Wednesday, March 3, 2010
Things seem to be moving along fairly well with the divorce. My husband and I have been getting along somewhat better as we begin to separate things out day-by-day. A friend who was divorced fairly recently and has a daughter told me once we finalize things, we will be able to get along better. Now is the tough part.
I am hopeful that will happen.
I have a Parenting Class tonight for 4 hours and mediation Thursday morning.
The issues that I need to practice acceptance on are in protecting my children. I don't know how to do that because I am hyper-sensitive about that. I don't see how I can accept unacceptable circumstances for them. I don't have a lot of peace around that because my husband has not shown behavior that leads me to believe my children are safe around him emotionally or physically.
This morning, he called me to let me know his dad would be joining him when he picked up the kids. He only has them for a 3-hour slot, but I find myself aggitated and worried.

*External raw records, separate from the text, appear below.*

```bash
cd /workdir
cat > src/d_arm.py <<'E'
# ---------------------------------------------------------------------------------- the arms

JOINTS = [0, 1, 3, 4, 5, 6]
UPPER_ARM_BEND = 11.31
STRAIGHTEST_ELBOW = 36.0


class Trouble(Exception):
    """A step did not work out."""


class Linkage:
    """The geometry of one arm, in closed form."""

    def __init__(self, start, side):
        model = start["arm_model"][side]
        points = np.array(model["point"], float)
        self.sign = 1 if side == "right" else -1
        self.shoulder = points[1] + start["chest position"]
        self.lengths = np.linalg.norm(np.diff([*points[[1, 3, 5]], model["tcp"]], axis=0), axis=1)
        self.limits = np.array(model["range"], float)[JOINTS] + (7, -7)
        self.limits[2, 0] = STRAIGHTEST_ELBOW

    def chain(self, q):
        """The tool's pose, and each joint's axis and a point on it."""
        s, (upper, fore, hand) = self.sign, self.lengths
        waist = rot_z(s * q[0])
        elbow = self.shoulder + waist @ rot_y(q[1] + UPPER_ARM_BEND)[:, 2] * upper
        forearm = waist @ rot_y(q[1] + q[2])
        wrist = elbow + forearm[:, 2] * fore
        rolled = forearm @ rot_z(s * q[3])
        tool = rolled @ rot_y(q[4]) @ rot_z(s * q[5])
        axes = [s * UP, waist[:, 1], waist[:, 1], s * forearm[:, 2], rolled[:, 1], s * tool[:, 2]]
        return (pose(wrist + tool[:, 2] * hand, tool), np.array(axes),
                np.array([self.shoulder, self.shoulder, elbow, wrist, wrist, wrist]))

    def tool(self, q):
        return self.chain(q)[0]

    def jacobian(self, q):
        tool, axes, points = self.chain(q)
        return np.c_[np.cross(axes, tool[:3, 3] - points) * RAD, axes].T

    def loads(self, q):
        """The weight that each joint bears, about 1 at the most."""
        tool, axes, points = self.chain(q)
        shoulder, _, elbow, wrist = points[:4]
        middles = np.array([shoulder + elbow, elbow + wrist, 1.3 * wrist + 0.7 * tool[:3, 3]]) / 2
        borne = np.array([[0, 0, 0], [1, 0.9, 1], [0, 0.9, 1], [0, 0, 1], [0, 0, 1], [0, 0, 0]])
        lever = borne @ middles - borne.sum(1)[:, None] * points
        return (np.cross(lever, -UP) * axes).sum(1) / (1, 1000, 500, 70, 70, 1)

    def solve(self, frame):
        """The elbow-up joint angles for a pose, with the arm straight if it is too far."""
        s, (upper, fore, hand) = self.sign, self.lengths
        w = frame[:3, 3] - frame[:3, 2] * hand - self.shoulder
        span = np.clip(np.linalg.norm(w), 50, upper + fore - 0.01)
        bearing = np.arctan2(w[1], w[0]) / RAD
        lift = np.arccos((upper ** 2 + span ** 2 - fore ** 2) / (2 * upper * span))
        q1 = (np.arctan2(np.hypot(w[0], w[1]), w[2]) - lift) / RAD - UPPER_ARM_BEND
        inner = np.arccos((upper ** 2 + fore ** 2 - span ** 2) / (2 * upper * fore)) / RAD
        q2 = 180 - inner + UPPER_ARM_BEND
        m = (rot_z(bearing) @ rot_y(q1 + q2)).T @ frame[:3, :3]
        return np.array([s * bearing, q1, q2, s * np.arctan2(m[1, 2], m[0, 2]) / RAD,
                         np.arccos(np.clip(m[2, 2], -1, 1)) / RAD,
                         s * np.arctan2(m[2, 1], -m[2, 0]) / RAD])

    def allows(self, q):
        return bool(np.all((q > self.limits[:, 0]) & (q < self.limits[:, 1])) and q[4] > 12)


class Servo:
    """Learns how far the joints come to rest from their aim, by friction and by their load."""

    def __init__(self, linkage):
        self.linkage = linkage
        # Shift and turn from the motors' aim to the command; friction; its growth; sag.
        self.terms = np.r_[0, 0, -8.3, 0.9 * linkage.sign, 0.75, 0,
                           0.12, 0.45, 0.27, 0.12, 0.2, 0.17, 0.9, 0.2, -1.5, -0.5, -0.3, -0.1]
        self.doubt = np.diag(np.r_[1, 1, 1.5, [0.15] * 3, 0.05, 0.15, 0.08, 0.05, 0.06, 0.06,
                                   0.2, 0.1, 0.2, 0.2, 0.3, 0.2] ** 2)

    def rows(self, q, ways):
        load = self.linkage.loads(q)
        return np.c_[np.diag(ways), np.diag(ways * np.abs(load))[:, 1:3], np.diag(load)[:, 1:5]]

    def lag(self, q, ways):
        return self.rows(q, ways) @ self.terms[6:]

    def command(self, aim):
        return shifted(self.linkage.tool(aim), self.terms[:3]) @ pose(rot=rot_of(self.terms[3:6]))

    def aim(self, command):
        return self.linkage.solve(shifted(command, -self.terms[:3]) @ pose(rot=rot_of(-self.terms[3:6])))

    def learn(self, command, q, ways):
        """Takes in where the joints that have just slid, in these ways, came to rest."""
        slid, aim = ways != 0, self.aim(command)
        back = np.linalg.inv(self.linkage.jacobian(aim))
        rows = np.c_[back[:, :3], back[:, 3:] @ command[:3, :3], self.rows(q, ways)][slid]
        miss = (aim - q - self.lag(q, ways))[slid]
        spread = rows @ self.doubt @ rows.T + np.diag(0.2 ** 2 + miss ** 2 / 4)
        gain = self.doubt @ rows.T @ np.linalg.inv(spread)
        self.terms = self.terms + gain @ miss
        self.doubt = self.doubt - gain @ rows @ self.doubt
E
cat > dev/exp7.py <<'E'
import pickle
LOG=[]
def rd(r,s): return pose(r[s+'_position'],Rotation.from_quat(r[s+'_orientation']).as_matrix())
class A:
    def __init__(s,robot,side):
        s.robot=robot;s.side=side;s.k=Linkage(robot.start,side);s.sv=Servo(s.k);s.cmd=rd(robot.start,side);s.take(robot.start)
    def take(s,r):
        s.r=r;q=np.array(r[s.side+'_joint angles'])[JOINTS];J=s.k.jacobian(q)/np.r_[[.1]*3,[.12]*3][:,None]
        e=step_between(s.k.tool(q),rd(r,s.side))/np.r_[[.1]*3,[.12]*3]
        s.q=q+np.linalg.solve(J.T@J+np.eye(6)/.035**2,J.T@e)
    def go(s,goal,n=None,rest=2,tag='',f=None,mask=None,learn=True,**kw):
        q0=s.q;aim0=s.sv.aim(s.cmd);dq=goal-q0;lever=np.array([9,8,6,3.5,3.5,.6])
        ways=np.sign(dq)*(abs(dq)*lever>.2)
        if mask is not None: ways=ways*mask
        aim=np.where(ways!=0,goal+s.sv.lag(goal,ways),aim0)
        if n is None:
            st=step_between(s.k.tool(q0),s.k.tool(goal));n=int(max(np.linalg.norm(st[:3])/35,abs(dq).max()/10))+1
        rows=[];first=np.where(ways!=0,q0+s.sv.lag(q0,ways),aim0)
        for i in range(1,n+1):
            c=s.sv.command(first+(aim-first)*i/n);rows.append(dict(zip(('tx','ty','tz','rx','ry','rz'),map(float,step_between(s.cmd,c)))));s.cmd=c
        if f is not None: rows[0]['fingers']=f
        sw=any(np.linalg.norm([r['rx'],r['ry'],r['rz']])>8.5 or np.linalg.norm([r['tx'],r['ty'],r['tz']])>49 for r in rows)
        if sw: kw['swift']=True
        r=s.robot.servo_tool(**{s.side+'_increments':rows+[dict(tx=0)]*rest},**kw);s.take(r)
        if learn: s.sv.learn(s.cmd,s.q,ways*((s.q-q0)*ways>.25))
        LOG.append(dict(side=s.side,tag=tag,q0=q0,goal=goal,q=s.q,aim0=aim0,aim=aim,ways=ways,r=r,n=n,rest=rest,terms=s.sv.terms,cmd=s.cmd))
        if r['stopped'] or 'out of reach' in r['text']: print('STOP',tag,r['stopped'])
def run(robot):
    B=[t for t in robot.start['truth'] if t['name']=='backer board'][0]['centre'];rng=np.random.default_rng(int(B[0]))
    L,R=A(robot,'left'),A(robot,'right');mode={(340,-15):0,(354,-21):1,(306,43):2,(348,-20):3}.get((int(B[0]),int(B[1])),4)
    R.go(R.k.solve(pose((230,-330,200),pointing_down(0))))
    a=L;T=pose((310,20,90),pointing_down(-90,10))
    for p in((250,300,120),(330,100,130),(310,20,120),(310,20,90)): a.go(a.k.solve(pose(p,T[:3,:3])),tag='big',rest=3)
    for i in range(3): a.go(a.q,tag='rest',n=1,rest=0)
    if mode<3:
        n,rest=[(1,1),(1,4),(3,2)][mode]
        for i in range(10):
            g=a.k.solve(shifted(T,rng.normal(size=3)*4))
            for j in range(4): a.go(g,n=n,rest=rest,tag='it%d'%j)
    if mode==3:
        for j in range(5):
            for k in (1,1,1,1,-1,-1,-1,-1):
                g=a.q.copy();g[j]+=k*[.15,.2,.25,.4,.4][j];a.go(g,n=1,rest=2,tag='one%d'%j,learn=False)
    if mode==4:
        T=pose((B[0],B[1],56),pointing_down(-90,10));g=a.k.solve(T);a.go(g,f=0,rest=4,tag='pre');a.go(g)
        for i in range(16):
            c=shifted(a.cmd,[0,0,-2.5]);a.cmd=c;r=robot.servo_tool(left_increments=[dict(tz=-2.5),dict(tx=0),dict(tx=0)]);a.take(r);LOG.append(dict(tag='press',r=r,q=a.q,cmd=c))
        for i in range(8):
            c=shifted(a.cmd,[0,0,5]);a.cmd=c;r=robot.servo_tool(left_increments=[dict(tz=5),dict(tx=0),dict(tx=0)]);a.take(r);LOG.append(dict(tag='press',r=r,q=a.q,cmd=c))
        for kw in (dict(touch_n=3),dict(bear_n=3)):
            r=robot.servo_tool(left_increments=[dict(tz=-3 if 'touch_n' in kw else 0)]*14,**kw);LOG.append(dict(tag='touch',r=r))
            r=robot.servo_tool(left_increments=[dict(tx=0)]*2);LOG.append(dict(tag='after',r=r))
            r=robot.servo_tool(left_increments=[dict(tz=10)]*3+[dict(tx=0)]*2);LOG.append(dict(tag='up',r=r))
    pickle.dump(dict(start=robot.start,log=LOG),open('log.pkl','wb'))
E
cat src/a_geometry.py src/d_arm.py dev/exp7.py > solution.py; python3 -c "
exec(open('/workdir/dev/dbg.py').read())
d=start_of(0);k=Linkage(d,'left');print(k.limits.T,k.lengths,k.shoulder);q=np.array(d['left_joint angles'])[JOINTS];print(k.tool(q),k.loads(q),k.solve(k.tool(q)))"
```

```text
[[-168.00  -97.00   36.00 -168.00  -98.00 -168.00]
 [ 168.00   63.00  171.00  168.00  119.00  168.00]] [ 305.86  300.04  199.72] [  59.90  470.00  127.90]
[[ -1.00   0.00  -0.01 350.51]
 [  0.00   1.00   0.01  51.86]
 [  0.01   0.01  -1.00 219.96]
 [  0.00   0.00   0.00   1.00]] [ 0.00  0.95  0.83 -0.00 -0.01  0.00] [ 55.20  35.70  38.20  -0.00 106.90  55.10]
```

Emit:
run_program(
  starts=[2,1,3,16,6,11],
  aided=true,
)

My father-in-law is not someone I want my children around. He is a mean and abusive man.
We texted back and forth after a curt phone conversation and I am trying to let it go.
My husband wants the kids to see his dad. I believe that is only because he thinks he will get something financially out of it, which he actually pretty much said over the phone.
The bottom line is I don't have any control over the situation. Unless a judge rules that his dad can not see the kids, my husband can make that choice during his time with the kids.
I told him how I feel about it. I have been telling him for at least 3 years. He does not care what I think about it. He is going to do what he wants to do.
The sad thing is that I was in a fantastic mood this morning - until I spoke to my husband. I let that ruin my mood.
I need to stop doing that, whether it is by not talking to him or just not getting so upset. I still take a lot of things personally.